Friday, January 09, 2004


LANE RANGER: Georgia deficient in trauma centers

Lurking under Georgia's radar screen is a public health care crisis that costs hundreds of people their lives each year.

"If Georgia did nothing but become average, we'd save more than 600 lives a year," said Dr. James Patrick O'Neal, state Emergency Medical Services medical director. "If we had a statewide trauma network, we'd save more lives than that."

Vast chunks of Georgia remain unserved by a trauma center, hospitals qualified, equipped and staffed to treat people severely injured in car crashes or other mishaps. Only 14 of the state's hospitals meet the criteria to be designated as trauma centers, and only four, including Atlanta's Grady Memorial Hospital, are designated as Level 1, qualified to give the most extensive level of care.

South of Macon, there is only one Level 1 center, Savannah's Memorial Health University Medical Center.

A large group of Georgia lawmakers heard a heartfelt plea from health care professionals and safety advocates at a Thursday breakfast gathering to do more to address the lack of quality trauma care.

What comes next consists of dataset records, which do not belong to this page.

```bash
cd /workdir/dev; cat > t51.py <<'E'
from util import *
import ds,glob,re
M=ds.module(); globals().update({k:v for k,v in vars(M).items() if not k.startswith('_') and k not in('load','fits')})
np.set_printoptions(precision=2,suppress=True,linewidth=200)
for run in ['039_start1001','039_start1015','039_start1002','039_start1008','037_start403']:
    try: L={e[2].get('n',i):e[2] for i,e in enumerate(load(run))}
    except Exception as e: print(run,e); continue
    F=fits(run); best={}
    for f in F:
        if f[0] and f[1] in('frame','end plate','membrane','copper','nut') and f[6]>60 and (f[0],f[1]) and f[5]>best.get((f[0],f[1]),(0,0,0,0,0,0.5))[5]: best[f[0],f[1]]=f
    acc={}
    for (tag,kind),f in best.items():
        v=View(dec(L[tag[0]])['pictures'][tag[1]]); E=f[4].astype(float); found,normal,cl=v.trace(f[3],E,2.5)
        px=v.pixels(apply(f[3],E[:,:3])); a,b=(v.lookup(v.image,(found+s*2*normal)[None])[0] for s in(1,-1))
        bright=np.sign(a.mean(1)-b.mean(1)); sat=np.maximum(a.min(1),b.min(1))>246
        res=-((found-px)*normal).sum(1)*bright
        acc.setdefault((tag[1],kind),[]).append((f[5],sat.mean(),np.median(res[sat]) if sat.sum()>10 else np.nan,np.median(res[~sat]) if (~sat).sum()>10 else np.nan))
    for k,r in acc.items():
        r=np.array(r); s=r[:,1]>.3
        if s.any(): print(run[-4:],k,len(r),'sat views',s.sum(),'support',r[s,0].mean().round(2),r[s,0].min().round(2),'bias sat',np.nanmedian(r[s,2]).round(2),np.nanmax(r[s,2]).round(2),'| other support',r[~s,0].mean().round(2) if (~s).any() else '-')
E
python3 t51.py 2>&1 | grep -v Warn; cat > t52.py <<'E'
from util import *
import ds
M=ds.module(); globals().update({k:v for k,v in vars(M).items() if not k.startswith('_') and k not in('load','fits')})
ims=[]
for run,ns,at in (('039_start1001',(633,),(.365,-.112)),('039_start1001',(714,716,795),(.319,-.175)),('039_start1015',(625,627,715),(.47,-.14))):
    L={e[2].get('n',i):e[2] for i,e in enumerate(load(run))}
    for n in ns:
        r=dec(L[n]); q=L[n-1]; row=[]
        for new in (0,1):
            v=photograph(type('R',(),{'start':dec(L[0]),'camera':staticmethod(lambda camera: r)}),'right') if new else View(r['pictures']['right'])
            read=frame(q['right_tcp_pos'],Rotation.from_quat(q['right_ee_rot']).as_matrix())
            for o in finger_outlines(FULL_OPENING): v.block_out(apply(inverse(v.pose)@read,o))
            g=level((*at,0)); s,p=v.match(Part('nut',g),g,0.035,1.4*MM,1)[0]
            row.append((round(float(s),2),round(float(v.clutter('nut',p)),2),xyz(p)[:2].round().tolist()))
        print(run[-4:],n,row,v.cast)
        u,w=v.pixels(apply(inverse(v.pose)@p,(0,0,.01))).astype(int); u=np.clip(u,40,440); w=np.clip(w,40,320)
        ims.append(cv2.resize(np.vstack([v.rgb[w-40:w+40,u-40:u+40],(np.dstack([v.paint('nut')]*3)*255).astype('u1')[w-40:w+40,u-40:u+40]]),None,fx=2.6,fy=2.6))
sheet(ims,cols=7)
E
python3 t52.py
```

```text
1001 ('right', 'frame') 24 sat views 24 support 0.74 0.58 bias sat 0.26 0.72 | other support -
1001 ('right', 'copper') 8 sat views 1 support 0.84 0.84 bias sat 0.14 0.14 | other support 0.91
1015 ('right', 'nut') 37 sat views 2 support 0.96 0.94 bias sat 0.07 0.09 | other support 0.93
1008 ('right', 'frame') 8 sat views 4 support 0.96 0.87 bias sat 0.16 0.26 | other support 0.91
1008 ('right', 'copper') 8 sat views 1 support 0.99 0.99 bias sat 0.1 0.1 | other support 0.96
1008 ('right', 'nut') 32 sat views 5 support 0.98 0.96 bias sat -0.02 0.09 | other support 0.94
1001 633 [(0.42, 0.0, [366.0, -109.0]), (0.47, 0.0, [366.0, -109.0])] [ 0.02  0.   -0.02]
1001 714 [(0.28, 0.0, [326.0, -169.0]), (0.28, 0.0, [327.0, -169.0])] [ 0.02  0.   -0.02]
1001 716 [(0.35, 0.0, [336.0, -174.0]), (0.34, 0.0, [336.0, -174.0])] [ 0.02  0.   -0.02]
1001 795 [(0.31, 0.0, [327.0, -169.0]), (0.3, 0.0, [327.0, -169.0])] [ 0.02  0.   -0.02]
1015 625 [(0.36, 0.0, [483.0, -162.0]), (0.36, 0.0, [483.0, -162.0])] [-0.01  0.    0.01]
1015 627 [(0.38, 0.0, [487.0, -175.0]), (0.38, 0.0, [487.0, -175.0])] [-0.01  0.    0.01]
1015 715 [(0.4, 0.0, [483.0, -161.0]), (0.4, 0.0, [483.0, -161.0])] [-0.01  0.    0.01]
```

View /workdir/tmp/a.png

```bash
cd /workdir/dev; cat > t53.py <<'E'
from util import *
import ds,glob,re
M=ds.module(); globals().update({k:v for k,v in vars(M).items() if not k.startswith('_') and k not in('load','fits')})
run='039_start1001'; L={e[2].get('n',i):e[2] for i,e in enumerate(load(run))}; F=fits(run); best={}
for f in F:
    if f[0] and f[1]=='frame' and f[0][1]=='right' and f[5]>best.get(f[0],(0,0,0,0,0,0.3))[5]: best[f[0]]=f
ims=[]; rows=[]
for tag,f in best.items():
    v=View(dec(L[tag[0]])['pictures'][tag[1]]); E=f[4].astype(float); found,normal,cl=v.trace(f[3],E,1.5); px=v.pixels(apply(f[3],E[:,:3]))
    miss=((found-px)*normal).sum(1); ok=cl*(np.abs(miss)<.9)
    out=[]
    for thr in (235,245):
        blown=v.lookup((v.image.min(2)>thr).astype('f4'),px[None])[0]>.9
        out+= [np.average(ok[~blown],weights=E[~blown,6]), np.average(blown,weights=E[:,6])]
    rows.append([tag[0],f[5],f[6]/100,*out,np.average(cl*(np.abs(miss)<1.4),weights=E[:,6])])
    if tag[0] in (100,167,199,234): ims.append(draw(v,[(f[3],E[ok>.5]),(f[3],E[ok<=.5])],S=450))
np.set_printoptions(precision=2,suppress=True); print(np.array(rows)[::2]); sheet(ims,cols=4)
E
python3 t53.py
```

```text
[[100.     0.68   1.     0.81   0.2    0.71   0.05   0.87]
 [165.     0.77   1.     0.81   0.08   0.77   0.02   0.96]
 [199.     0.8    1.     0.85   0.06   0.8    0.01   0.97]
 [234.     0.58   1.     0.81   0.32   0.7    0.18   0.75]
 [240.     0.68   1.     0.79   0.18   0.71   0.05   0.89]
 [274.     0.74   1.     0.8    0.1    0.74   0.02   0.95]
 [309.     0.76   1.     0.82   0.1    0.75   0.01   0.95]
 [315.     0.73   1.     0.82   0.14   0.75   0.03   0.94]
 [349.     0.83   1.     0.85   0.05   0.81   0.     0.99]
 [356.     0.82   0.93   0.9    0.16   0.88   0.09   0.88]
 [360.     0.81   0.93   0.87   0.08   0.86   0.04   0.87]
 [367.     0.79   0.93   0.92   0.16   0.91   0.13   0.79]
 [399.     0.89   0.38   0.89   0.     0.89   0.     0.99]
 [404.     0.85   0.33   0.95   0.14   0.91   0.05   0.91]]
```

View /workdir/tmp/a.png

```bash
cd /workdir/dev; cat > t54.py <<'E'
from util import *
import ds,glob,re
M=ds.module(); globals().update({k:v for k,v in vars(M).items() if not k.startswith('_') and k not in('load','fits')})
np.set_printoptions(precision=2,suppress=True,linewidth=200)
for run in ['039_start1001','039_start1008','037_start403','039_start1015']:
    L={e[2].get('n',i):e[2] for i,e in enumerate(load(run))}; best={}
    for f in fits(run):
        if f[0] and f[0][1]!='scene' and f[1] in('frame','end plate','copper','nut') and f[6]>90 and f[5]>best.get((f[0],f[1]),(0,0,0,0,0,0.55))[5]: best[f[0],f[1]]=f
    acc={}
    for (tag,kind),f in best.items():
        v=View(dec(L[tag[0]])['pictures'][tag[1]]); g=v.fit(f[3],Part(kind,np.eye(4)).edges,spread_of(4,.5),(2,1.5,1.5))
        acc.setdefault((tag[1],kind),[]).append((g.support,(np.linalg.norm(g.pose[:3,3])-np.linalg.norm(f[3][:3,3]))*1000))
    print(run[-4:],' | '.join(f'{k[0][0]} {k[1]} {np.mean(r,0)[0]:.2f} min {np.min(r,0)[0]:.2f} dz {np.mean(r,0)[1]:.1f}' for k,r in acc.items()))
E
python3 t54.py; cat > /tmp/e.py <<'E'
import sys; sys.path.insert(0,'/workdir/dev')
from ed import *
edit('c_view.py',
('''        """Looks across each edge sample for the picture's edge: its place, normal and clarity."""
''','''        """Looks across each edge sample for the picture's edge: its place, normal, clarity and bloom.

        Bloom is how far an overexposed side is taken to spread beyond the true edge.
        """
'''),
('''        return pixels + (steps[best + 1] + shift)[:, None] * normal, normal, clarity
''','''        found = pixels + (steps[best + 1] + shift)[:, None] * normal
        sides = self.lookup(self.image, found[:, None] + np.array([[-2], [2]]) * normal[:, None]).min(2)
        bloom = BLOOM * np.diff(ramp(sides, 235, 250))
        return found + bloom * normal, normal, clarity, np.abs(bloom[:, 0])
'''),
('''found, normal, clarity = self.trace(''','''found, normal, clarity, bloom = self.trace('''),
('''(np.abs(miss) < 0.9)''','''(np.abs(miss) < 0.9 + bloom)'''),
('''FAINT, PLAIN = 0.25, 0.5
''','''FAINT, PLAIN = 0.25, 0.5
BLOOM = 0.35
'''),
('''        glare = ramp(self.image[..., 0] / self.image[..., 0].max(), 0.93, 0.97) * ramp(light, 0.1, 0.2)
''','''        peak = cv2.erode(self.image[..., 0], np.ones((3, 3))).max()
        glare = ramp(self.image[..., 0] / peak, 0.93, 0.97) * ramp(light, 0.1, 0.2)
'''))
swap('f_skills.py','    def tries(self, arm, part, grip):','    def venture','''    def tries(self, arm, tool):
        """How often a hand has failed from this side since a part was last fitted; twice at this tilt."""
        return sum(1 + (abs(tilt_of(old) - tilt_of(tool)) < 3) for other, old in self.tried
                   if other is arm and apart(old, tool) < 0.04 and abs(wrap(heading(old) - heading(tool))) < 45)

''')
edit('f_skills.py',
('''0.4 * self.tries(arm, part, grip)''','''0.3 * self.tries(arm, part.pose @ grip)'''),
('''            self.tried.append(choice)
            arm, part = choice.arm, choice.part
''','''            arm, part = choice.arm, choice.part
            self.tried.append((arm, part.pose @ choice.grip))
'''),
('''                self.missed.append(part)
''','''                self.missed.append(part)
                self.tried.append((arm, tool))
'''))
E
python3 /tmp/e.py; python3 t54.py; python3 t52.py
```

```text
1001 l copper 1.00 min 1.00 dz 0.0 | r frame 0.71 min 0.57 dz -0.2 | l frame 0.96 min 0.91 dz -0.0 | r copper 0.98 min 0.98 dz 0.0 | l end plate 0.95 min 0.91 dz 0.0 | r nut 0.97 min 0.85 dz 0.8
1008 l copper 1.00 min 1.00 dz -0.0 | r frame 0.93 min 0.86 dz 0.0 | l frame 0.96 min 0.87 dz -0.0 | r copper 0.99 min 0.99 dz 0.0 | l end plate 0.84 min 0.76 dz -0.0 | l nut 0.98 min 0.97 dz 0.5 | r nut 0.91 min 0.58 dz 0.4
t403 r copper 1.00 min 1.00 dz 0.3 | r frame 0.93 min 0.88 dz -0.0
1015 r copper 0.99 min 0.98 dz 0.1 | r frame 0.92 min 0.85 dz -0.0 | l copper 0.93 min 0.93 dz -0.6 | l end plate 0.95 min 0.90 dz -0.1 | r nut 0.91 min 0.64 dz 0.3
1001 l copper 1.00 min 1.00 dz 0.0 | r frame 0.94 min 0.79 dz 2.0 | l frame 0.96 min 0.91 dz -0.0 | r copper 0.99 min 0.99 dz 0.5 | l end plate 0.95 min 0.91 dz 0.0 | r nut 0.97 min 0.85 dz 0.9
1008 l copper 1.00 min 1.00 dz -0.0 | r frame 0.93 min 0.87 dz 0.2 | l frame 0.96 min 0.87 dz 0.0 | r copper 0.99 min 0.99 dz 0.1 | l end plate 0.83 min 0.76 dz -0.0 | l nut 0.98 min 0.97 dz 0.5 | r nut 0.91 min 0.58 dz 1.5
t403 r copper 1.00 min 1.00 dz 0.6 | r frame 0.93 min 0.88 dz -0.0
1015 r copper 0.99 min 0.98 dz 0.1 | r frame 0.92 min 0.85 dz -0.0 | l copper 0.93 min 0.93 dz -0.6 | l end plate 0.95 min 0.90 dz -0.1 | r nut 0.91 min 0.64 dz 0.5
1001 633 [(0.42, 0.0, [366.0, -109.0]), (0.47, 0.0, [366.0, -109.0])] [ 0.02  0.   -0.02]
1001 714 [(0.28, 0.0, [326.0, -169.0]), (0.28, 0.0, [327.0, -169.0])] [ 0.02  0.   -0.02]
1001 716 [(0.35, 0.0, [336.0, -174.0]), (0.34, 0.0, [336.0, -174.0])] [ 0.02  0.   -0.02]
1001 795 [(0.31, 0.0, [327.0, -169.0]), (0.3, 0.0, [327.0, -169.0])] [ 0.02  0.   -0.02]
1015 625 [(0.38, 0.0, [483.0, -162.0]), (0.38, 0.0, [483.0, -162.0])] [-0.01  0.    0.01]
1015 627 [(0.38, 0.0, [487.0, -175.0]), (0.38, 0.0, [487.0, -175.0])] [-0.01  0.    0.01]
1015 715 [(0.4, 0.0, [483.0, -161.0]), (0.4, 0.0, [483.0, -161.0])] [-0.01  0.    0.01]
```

"It is costing more and more to provide this service," said Dr. M. Gage Ochsner, the Savannah facililty's director of trauma services. "Most of our trauma centers have provided it as a community service, but when it starts driving them into the ground, they have to look at [eliminating] it."

O'Neal said two-thirds of Georgia's hospitals are operating in the red, making it more difficult to justify providing expensive trauma coverage.

Complicating the issue even further, said Ken Beverly, chairman of the board for the Georgia Hospital Association, is Georgia's lack of a Good Samaritan law shielding physicians from many of the liabilities involved in emergency room work.

"Doctors don't want to go into emergency rooms," he said.

Injury is the leading cause of death for all Georgians aged 1 to 45, and ranks fourth among Georgians of all ages. It costs us 4,500 lives a year, hundreds of which could be saved if they could be reached, taken to a trauma center and treated within the famous "golden hour."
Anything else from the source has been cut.